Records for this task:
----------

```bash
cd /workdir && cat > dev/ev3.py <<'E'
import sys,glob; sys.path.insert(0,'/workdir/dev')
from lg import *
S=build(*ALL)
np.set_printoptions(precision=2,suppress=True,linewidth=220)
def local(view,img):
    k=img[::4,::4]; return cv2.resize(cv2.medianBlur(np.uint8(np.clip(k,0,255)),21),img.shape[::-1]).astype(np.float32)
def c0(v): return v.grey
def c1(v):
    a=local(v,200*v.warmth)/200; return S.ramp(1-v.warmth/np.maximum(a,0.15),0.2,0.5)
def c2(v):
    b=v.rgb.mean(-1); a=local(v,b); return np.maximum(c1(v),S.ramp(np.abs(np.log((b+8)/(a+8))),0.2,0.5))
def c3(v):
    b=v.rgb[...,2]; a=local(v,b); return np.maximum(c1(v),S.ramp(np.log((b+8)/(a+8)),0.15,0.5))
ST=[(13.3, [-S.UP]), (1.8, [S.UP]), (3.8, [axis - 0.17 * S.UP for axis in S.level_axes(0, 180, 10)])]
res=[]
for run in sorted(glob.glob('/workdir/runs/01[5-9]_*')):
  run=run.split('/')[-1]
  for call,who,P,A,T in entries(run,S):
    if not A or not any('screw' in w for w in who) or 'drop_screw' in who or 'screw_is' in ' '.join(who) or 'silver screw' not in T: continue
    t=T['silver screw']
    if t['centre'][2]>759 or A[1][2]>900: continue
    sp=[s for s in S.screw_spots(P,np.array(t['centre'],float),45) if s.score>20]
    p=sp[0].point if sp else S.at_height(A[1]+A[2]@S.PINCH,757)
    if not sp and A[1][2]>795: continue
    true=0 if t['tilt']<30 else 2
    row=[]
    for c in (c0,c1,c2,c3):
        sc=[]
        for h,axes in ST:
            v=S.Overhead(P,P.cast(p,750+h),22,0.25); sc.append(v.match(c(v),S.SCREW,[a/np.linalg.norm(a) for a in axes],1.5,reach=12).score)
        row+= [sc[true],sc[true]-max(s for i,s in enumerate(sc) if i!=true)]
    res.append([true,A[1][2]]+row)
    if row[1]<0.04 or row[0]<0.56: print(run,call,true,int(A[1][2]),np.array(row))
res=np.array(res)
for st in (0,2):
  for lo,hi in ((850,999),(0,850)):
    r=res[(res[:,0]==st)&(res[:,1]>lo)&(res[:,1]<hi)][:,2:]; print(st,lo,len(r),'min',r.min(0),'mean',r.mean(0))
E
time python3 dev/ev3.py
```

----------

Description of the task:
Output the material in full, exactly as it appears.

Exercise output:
```bash
cd /workdir && cat > dev/ev3.py <<'E'
import sys,glob; sys.path.insert(0,'/workdir/dev')
from lg import *
S=build(*ALL)
np.set_printoptions(precision=2,suppress=True,linewidth=220)
def local(view,img):
    k=img[::4,::4]; return cv2.resize(cv2.medianBlur(np.uint8(np.clip(k,0,255)),21),img.shape[::-1]).astype(np.float32)
def c0(v): return v.grey
def c1(v):
    a=local(v,200*v.warmth)/200; return S.ramp(1-v.warmth/np.maximum(a,0.15),0.2,0.5)
def c2(v):
    b=v.rgb.mean(-1); a=local(v,b); return np.maximum(c1(v),S.ramp(np.abs(np.log((b+8)/(a+8))),0.2,0.5))
def c3(v):
    b=v.rgb[...,2]; a=local(v,b); return np.maximum(c1(v),S.ramp(np.log((b+8)/(a+8)),0.15,0.5))
ST=[(13.3, [-S.UP]), (1.8, [S.UP]), (3.8, [axis - 0.17 * S.UP for axis in S.level_axes(0, 180, 10)])]
res=[]
for run in sorted(glob.glob('/workdir/runs/01[5-9]_*')):
  run=run.split('/')[-1]
  for call,who,P,A,T in entries(run,S):
    if not A or not any('screw' in w for w in who) or 'drop_screw' in who or 'screw_is' in ' '.join(who) or 'silver screw' not in T: continue
    t=T['silver screw']
    if t['centre'][2]>759 or A[1][2]>900: continue
    sp=[s for s in S.screw_spots(P,np.array(t['centre'],float),45) if s.score>20]
    p=sp[0].point if sp else S.at_height(A[1]+A[2]@S.PINCH,757)
    if not sp and A[1][2]>795: continue
    true=0 if t['tilt']<30 else 2
    row=[]
    for c in (c0,c1,c2,c3):
        sc=[]
        for h,axes in ST:
            v=S.Overhead(P,P.cast(p,750+h),22,0.25); sc.append(v.match(c(v),S.SCREW,[a/np.linalg.norm(a) for a in axes],1.5,reach=12).score)
        row+= [sc[true],sc[true]-max(s for i,s in enumerate(sc) if i!=true)]
    res.append([true,A[1][2]]+row)
    if row[1]<0.04 or row[0]<0.56: print(run,call,true,int(A[1][2]),np.array(row))
res=np.array(res)
for st in (0,2):
  for lo,hi in ((850,999),(0,850)):
    r=res[(res[:,0]==st)&(res[:,1]>lo)&(res[:,1]<hi)][:,2:]; print(st,lo,len(r),'min',r.min(0),'mean',r.mean(0))
E
time python3 dev/ev3.py
```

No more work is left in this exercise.